Y la paz

Del humor inestable de madre Natura me quejé ayer, y cómo no iba a quejarme, si de esta  a la otra semana nos trae sudorosos o tiritando, este día  soles en brama y este otro cielos anubarrados y repentinos chubascos. El temperamento de la Carlotta, qué le vamos a hacer.

Aquella tarde navegaba en la internet y visité tierras lejas y lugares exóticos cuando, de súbito, ¿y eso? Quedéme ratón en mano. El de la computadora. La luz se apagó y se encendió el ventarrón, y soliviantó el limonero, excitó la buganvilia y arrancó aromas y petalillos a la madreselva y madres anexas. Y qué hacer, sino aguardar la vuelta de la energía eléctrica. Y fue entonces.

De repente se va el chaparrón, el viento desgarra los cielos y a la tierra desciende la paz. Miré hacia el firmamento recién asperjado de luz, y en la comba paz y el irisado silencio como nunca antes entendí a  Pagaza, el místico:

Tiende la tarde el silencioso manto – de albos vapores y húmedas neblinas – Y los valles y lagos y colinas – mudos deponen su divino encanto – Las estrellas, en solio de amaranto – al horizonte yérguense vecinas – salpicando de gotas cristalinas –  las negras hojas del dormido acanto. – De un árbol a otro en verberar se afana – nocturna el ave con pesado vuelo – las auras leves y la sombra vana – Y, presa el alma de pavor y duelo – al místico rumor de la campana – se encoge y treme, y se remonta al cielo

Y la tarde, y la paz, y los altos cielos que, gatitos,  se abajan y se me arriman a que les rasque la panza. De repente, mis valedores: ¿y eso? ¿Qué, dónde? Ahí, semioculto en la higuera (esta no maldecida por la rabieta del Nazareno), el cenzontle, molotito emplumado, rompió a cantar; y qué limpidez de escalas y qué equilibrio de melodía quebradiza, pero entera siempre, emplumada garganta que hacía escoleta, purísimo cristal, en el ramaje recién llovido.

Yo, escuchándolo, ¿en qué mágica geografía me encontré?

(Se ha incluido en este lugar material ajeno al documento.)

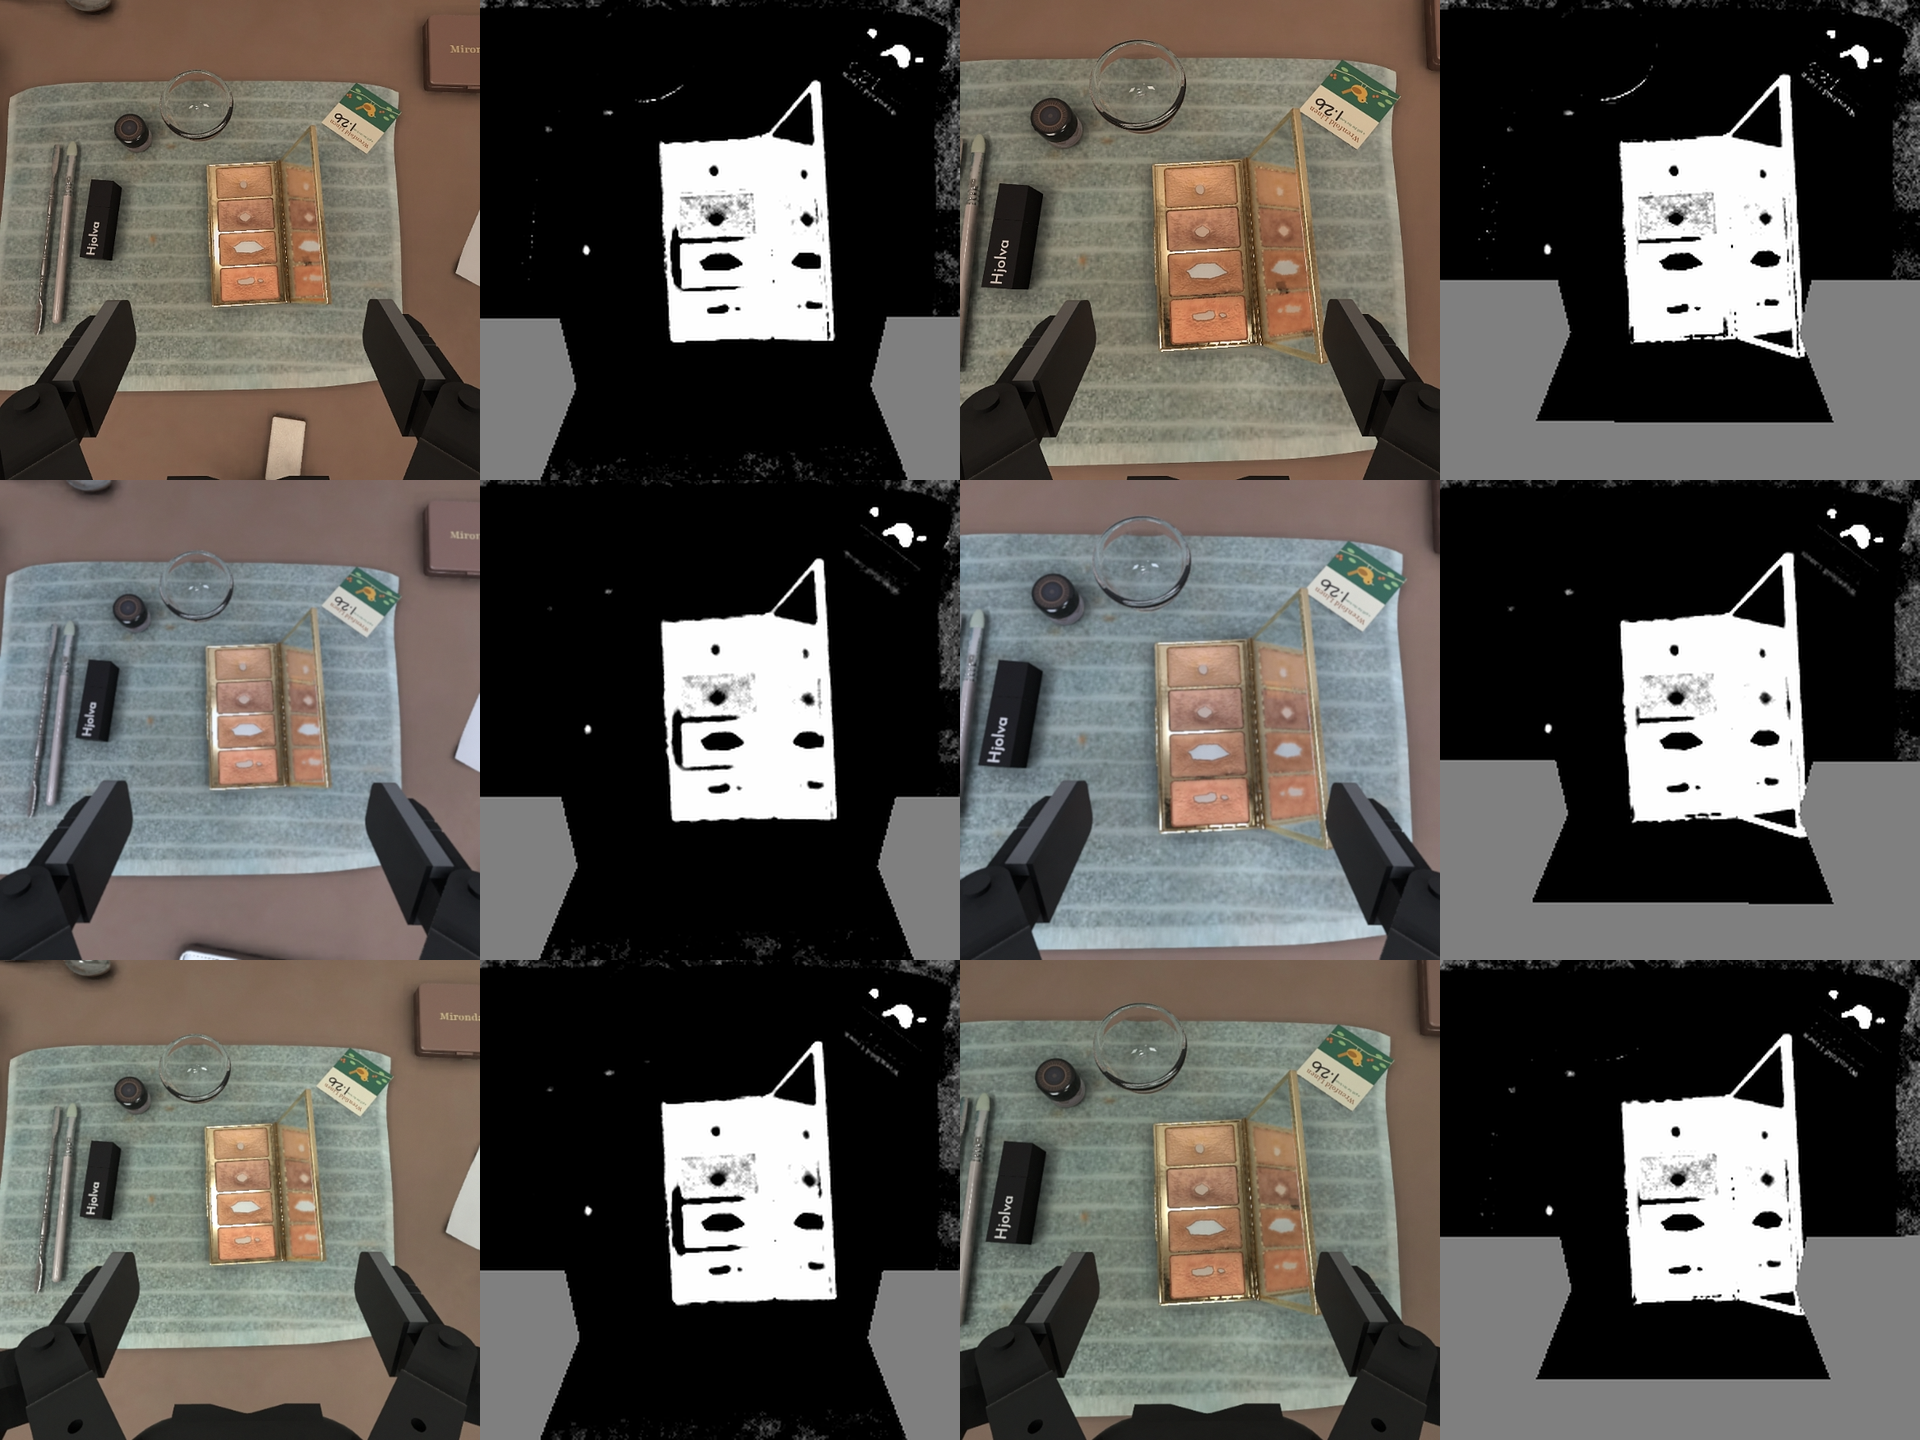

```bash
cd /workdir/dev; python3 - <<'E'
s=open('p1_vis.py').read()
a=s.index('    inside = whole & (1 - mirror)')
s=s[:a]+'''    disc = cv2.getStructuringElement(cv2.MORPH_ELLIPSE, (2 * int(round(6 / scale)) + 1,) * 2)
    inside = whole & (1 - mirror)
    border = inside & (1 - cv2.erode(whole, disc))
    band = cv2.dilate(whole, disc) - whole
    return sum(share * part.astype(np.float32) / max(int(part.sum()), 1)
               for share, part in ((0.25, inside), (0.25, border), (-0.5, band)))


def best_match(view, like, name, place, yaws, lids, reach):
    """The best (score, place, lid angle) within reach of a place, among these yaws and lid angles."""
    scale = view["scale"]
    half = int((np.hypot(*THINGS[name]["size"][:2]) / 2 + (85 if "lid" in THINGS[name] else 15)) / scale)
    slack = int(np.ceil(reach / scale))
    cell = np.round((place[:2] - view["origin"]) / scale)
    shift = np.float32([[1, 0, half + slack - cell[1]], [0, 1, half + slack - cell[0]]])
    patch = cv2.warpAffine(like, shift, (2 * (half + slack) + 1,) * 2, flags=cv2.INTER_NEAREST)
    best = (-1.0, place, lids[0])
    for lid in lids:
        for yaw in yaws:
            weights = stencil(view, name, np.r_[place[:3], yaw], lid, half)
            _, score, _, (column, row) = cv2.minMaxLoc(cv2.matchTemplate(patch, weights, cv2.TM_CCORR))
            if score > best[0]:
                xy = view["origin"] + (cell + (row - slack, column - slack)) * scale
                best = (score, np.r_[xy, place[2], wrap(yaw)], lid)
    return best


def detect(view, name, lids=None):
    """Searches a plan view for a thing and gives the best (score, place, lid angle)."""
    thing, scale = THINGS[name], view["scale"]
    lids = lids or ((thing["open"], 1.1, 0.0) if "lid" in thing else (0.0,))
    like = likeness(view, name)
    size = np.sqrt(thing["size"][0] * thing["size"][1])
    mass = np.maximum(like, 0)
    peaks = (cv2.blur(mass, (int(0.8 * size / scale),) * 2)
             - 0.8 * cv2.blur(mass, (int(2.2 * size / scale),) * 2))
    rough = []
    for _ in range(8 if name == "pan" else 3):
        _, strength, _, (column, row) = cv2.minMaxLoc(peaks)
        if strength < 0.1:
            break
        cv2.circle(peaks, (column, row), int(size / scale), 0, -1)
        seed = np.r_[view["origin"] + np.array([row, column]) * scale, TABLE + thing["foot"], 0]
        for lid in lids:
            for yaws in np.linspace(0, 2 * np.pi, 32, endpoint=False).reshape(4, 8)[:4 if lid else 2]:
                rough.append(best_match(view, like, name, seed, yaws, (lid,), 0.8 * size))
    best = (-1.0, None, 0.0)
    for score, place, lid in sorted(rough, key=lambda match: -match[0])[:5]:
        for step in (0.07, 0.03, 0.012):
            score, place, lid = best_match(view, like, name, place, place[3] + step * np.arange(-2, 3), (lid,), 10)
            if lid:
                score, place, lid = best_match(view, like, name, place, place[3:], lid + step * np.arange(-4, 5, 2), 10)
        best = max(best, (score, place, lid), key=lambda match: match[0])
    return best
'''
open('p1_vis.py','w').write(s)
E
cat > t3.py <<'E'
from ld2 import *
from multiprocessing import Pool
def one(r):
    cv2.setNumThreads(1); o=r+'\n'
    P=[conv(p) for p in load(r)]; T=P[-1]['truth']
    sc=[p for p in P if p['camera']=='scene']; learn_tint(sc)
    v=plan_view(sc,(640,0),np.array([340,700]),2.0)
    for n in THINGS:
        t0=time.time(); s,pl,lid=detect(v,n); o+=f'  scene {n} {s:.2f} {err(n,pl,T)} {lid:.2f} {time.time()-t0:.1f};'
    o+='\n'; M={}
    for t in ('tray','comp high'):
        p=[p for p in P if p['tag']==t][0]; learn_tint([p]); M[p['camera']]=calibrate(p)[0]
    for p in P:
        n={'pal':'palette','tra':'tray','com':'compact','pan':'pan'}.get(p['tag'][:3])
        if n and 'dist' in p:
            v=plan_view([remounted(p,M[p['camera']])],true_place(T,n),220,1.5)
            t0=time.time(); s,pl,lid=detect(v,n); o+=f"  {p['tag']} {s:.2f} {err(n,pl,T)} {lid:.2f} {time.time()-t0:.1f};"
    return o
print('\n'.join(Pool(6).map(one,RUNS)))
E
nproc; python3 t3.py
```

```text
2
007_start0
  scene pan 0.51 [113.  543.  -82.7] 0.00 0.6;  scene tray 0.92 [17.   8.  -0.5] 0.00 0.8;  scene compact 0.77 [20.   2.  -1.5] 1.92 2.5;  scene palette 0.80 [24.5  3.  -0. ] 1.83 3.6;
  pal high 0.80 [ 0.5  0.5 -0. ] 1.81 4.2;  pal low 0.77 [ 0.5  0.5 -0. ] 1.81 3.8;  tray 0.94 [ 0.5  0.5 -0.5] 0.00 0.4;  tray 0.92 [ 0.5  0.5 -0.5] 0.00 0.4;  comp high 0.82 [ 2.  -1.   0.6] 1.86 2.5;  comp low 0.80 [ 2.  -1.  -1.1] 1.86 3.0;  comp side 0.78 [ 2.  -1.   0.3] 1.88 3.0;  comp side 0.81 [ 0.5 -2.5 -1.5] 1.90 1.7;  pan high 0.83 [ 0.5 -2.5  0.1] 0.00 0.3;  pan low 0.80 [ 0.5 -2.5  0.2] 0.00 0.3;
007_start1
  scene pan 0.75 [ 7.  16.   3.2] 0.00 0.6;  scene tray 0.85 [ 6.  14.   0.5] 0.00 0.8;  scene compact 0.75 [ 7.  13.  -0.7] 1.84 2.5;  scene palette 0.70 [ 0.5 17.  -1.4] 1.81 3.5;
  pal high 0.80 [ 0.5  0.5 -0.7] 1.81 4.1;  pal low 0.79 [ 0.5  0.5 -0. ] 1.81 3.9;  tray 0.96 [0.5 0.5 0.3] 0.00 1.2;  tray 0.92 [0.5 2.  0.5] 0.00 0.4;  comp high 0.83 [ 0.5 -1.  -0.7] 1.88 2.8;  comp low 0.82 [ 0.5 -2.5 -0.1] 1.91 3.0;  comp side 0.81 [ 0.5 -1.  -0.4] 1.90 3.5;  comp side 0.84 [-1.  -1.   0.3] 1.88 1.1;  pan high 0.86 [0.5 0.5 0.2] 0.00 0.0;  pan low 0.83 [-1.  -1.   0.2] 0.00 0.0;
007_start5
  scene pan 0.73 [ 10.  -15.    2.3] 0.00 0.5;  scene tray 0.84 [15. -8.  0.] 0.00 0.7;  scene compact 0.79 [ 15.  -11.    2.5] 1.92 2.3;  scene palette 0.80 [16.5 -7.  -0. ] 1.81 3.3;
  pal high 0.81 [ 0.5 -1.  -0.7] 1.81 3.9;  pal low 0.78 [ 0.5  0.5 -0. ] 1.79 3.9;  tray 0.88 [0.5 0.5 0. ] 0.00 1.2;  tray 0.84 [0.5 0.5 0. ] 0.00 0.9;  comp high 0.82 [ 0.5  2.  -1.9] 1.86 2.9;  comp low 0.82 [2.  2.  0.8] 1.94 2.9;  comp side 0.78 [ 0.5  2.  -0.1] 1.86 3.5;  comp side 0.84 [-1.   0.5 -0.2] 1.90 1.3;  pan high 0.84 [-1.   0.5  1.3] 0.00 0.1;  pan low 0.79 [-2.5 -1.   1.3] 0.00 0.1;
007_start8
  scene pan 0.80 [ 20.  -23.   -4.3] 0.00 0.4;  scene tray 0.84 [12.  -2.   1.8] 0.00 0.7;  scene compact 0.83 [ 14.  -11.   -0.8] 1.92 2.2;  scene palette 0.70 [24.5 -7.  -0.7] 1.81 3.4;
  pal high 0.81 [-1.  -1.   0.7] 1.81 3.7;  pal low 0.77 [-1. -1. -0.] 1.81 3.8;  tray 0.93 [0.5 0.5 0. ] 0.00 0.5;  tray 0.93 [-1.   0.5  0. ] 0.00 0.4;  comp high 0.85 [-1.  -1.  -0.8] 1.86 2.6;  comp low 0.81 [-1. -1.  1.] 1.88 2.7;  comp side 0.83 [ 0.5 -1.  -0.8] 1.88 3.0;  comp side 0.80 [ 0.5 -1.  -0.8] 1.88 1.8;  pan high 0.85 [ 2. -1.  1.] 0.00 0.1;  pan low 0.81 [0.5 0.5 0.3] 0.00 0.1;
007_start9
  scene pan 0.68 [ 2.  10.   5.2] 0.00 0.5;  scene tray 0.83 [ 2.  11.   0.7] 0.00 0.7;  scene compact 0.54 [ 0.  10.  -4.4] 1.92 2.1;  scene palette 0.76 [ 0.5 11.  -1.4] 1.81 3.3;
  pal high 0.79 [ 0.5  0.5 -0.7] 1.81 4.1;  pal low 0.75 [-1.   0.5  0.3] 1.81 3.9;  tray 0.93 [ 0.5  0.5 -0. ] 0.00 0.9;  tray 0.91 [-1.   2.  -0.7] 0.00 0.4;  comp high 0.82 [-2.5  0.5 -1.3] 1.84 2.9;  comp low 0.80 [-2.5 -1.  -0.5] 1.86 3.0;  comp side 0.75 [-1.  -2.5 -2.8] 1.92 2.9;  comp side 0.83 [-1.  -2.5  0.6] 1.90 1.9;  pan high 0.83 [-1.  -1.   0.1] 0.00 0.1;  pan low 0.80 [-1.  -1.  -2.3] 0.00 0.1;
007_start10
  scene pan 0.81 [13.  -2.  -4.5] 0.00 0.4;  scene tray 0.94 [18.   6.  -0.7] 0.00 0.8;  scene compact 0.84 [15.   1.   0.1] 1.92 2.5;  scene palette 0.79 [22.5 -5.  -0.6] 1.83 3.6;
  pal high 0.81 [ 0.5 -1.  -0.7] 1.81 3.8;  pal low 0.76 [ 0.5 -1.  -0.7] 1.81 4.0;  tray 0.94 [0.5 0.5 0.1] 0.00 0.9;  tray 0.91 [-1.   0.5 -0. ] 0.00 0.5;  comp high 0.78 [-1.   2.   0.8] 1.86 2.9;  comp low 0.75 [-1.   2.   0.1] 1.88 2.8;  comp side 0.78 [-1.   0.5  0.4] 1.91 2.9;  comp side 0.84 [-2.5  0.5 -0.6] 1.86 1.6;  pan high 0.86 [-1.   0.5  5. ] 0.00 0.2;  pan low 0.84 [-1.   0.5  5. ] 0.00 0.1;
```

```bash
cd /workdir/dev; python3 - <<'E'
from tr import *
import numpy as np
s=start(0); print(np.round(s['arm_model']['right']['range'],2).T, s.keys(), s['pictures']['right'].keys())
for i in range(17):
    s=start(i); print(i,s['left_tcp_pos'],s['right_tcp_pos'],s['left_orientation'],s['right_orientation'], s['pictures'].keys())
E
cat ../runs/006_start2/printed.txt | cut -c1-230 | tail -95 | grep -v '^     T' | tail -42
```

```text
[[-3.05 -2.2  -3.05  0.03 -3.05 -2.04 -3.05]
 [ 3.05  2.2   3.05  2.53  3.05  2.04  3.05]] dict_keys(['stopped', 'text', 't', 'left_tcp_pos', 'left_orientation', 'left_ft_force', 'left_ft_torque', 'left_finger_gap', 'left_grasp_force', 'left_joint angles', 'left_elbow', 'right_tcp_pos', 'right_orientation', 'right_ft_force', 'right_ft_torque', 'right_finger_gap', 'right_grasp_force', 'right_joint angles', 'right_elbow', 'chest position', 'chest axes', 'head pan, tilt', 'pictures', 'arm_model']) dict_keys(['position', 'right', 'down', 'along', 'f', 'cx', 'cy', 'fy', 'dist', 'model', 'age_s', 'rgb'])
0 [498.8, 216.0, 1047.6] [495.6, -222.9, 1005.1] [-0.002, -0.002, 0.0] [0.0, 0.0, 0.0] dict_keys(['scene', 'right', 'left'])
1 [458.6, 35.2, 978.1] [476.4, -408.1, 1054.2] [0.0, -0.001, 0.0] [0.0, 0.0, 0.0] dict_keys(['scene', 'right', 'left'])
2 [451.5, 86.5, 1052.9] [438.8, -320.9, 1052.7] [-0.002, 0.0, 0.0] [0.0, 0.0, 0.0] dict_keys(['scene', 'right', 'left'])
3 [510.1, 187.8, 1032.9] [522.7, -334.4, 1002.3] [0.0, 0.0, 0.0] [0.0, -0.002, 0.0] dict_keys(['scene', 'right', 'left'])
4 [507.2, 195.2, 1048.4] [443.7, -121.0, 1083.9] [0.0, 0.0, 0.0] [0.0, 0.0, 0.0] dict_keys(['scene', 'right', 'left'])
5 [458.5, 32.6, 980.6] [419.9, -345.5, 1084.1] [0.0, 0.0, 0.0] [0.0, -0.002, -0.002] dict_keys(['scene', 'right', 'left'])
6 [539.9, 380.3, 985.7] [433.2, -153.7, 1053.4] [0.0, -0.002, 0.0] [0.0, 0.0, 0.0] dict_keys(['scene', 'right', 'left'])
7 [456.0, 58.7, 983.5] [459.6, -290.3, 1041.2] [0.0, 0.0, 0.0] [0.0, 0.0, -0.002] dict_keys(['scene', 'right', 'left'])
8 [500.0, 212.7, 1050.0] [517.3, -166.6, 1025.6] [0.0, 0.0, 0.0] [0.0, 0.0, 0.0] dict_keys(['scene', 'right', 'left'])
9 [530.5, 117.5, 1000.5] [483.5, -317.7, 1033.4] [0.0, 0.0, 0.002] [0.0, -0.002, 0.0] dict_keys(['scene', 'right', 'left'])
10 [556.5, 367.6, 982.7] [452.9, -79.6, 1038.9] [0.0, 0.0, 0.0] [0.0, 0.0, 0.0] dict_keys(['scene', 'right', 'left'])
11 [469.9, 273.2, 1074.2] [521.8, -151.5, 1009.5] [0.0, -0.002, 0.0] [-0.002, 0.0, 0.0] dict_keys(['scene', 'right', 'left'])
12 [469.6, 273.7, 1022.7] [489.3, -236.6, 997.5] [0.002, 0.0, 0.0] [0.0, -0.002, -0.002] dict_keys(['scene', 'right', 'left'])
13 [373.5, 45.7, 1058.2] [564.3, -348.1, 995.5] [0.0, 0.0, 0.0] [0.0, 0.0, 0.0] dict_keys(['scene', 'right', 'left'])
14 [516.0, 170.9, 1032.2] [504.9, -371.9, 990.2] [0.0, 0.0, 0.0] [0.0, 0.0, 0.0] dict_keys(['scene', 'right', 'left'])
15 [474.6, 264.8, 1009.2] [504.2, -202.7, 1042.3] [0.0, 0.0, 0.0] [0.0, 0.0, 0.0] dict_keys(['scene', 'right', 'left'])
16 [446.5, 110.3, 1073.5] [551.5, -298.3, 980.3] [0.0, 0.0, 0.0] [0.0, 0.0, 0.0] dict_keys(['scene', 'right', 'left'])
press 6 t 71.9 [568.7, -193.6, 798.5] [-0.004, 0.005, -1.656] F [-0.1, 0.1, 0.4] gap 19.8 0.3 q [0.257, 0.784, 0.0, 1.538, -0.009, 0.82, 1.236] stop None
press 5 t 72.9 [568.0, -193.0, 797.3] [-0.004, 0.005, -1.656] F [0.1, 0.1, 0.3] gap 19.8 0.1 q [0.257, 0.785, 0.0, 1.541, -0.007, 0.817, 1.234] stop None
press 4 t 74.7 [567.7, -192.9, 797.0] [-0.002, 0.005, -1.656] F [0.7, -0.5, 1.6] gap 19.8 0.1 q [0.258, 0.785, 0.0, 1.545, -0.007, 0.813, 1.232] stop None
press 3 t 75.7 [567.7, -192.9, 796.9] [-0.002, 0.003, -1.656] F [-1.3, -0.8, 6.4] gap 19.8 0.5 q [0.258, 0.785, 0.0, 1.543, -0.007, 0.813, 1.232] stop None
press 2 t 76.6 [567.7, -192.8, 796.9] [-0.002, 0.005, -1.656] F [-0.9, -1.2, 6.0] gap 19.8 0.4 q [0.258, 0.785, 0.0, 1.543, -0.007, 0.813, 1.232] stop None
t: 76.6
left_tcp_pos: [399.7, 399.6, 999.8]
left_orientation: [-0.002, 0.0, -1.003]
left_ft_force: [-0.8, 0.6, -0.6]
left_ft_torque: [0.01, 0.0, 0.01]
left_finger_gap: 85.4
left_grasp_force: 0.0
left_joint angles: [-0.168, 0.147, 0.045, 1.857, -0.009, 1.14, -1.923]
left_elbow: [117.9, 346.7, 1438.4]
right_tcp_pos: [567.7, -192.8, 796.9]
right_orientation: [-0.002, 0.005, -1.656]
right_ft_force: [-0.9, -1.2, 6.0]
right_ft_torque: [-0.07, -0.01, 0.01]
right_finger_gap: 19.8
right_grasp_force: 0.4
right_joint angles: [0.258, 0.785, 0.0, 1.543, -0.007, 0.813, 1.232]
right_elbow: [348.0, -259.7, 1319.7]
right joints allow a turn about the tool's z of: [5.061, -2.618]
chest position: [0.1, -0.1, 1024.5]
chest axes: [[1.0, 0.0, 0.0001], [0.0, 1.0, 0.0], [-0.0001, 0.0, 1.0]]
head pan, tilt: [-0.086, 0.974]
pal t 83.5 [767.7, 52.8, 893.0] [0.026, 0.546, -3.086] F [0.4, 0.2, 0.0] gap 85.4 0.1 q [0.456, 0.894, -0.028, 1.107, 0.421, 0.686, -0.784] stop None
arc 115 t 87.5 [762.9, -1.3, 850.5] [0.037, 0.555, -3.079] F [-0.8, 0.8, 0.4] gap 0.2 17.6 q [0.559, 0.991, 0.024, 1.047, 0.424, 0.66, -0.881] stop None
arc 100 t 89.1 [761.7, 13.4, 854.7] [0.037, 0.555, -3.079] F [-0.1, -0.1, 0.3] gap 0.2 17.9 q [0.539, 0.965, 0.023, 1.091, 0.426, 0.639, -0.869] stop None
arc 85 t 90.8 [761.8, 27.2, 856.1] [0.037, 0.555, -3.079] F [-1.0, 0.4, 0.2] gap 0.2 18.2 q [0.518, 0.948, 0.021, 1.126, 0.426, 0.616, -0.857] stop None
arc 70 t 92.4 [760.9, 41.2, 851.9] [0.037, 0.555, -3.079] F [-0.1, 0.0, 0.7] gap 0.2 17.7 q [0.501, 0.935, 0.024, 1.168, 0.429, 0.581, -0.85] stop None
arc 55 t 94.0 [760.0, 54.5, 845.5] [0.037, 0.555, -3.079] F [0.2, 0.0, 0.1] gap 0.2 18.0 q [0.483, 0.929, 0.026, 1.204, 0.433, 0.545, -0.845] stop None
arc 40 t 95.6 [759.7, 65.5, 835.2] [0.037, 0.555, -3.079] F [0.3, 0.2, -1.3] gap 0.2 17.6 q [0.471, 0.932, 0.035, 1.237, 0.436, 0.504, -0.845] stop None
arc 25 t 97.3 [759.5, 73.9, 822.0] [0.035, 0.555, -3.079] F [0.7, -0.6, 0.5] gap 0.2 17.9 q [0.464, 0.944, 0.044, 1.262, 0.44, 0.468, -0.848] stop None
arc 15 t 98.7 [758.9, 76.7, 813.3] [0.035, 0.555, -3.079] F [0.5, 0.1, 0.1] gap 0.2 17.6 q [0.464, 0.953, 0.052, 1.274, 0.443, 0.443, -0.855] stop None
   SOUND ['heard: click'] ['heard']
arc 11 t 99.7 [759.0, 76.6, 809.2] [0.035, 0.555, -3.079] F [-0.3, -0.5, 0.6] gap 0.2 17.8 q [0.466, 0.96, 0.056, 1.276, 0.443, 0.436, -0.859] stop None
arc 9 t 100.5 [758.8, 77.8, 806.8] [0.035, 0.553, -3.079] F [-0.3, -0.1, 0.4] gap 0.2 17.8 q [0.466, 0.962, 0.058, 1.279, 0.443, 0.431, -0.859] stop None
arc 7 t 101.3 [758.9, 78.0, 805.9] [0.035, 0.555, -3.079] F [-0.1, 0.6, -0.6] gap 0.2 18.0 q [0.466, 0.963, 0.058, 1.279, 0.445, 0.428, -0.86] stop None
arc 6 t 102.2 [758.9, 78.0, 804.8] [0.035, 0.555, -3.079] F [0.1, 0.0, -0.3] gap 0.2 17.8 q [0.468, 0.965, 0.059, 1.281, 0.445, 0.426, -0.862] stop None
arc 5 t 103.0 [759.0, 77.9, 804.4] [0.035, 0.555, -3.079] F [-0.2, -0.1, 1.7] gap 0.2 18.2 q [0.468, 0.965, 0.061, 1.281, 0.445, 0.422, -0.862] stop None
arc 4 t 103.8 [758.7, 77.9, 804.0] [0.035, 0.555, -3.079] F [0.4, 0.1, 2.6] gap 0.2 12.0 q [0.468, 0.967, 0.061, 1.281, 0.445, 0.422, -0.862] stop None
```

La mente se me pobló de techumbres y bardas y un río rumoroso de jarales y jacalazúchiles, y aguardaba en cualquier momento el mugir de las reses de vuelta al redil. Mi Jalpa Mineral, que es decir mi hontanar, el de mis años muchachos, escondida en su nicho de peña viva, donde vivió y vive bajo tierra la niña de mi primer amor, el único. Escuchando al cantor en aquella paz y en el tiempo que señalaba la agonía del Justo, apareció otro poeta, Othón, y susurraba, quedo:

Oid la campanita, cómo suena – el toque del clarín, cómo arrebata – las quejas en que el viento se desata – y del agua el rodar sobre la arena (…) – Todo esto hay en mis cantos, me enamora – la noche; de los hombres soy delicia – y paz, y en los árboles cubierto – sólo yo alcé mi voz consoladora – como una blanda y celestial caricia – cuando Jesús agonizó en el huerto.

Suspiré y dije entre mí (y me brotó del ánima del alma): “Señor: gracias te doy porque esta tarde, con su minuto de paz, tu santa mano alejó de nosotros al beato del Verbo Encarnado, que fue a codearse con jerarcas neoliberales y un carnicero Nobel de la Paz. Importante se habrá sentido el anfitrión, cuando nadie puede aumentar a su estatura un codo, como tú mismo lo afirmaste en la Biblia.

Gracias, Señor, porque en este minuto de paz olvidé el macabro legado de tu siervo Felipe: terror y cuerpos decapitados, descuartizados, bombazos, incendios que achicharran medio centenar de criaturas, y lágrimas,  luto, dolor. Él distante, he recordado el dulcísimo sabor de la paz.  Que de tarde en tarde se vayan Felipe y la energía eléctrica”. (Amen.)